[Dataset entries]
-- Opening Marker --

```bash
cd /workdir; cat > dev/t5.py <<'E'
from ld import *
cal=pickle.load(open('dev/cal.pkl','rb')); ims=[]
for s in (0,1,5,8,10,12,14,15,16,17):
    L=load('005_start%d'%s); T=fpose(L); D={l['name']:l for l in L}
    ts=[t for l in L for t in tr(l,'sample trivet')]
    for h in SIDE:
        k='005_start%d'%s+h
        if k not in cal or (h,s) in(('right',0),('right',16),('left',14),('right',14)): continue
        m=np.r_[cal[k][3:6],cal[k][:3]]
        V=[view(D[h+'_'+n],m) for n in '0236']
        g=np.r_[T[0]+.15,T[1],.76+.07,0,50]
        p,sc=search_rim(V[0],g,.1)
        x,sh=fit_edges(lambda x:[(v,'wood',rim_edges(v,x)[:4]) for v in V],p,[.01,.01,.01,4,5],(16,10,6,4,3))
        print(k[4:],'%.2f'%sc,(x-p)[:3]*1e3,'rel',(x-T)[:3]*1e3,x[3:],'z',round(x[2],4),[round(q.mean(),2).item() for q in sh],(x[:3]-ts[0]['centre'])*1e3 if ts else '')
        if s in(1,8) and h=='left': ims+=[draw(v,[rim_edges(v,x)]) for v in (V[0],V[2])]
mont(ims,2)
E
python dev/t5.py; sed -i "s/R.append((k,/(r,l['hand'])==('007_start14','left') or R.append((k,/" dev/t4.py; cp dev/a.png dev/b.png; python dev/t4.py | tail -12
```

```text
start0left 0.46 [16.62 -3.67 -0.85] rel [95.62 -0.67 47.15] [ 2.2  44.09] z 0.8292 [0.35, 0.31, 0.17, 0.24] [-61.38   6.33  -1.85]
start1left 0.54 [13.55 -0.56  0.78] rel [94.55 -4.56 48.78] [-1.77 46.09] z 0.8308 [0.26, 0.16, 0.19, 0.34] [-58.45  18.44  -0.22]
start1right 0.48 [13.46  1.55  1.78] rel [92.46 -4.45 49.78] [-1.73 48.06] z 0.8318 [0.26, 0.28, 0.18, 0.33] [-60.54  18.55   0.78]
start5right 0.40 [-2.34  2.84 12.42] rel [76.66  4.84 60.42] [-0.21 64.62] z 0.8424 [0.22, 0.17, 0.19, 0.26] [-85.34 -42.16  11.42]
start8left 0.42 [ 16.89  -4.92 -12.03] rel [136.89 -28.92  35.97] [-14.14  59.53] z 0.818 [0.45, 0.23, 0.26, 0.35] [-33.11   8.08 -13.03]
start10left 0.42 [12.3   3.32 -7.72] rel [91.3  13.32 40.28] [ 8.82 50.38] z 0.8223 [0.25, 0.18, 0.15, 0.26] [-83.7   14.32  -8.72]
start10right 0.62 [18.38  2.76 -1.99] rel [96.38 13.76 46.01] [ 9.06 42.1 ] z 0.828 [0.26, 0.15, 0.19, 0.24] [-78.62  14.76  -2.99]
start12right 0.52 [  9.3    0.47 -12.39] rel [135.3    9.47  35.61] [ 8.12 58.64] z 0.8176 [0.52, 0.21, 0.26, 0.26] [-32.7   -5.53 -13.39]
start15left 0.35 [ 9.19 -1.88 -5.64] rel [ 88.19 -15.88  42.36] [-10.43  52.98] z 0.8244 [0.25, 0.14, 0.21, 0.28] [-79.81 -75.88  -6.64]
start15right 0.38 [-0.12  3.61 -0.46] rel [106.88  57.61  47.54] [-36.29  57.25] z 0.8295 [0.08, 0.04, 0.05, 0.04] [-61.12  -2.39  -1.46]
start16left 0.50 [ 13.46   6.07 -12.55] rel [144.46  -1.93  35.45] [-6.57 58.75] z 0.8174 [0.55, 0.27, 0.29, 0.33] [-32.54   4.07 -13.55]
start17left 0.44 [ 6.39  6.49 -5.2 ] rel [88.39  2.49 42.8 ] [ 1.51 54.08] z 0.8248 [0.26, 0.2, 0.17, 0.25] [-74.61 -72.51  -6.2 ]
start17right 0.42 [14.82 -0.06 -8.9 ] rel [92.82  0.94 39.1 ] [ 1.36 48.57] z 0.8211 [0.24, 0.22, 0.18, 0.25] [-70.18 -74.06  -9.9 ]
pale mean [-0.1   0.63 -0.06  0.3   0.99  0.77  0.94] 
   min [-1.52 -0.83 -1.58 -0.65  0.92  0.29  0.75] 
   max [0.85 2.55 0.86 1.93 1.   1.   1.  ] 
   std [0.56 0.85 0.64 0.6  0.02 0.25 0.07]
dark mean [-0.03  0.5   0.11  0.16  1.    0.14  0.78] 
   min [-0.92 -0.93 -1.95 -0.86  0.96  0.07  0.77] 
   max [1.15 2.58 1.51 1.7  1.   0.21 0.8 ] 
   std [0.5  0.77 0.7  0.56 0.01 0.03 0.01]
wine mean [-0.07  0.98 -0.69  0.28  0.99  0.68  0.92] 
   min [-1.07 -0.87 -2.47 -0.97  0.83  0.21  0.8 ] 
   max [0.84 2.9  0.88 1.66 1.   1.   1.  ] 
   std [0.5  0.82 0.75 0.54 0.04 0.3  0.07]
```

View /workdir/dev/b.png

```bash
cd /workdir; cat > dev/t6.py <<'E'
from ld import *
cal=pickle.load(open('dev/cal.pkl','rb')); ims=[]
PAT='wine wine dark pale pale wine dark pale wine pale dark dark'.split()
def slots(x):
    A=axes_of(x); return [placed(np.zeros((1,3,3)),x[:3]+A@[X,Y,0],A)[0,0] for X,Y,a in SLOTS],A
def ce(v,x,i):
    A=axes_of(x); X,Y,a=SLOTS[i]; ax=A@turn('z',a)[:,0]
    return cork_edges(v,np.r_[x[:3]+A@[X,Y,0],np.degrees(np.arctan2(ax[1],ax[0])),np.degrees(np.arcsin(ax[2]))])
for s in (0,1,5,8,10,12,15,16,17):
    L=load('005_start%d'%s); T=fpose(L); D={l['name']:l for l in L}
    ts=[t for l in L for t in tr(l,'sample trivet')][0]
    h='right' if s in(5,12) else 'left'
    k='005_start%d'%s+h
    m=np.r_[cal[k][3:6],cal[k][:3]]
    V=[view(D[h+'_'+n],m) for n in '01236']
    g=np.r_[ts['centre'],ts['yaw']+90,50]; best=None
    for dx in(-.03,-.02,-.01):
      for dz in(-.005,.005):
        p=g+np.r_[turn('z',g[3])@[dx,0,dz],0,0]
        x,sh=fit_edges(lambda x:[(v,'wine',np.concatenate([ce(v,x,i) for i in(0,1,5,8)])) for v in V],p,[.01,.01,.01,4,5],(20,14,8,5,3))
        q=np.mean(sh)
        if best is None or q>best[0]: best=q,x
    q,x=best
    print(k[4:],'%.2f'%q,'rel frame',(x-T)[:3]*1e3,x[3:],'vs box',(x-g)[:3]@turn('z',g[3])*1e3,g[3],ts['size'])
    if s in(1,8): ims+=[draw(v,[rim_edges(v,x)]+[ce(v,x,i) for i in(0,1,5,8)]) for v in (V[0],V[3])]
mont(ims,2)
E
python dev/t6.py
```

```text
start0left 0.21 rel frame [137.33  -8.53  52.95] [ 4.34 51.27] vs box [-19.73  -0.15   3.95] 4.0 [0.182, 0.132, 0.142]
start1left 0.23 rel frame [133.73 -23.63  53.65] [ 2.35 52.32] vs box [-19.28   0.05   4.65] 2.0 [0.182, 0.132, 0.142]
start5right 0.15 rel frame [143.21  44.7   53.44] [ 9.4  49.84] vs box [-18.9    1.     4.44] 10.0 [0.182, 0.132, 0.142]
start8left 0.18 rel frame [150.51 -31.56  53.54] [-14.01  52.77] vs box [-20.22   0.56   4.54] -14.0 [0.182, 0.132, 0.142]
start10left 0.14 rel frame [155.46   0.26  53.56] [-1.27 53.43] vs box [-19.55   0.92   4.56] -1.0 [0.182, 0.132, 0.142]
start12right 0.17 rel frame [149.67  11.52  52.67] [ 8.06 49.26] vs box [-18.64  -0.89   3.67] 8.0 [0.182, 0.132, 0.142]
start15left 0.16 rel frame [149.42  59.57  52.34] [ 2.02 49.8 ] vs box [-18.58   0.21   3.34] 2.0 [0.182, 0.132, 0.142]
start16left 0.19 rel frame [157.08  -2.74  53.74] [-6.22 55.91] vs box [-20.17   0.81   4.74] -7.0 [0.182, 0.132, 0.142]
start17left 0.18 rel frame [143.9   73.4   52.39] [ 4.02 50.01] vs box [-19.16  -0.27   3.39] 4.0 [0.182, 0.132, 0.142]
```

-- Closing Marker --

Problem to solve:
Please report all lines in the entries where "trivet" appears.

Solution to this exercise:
    ts=[t for l in L for t in tr(l,'sample trivet')]
    ts=[t for l in L for t in tr(l,'sample trivet')][0]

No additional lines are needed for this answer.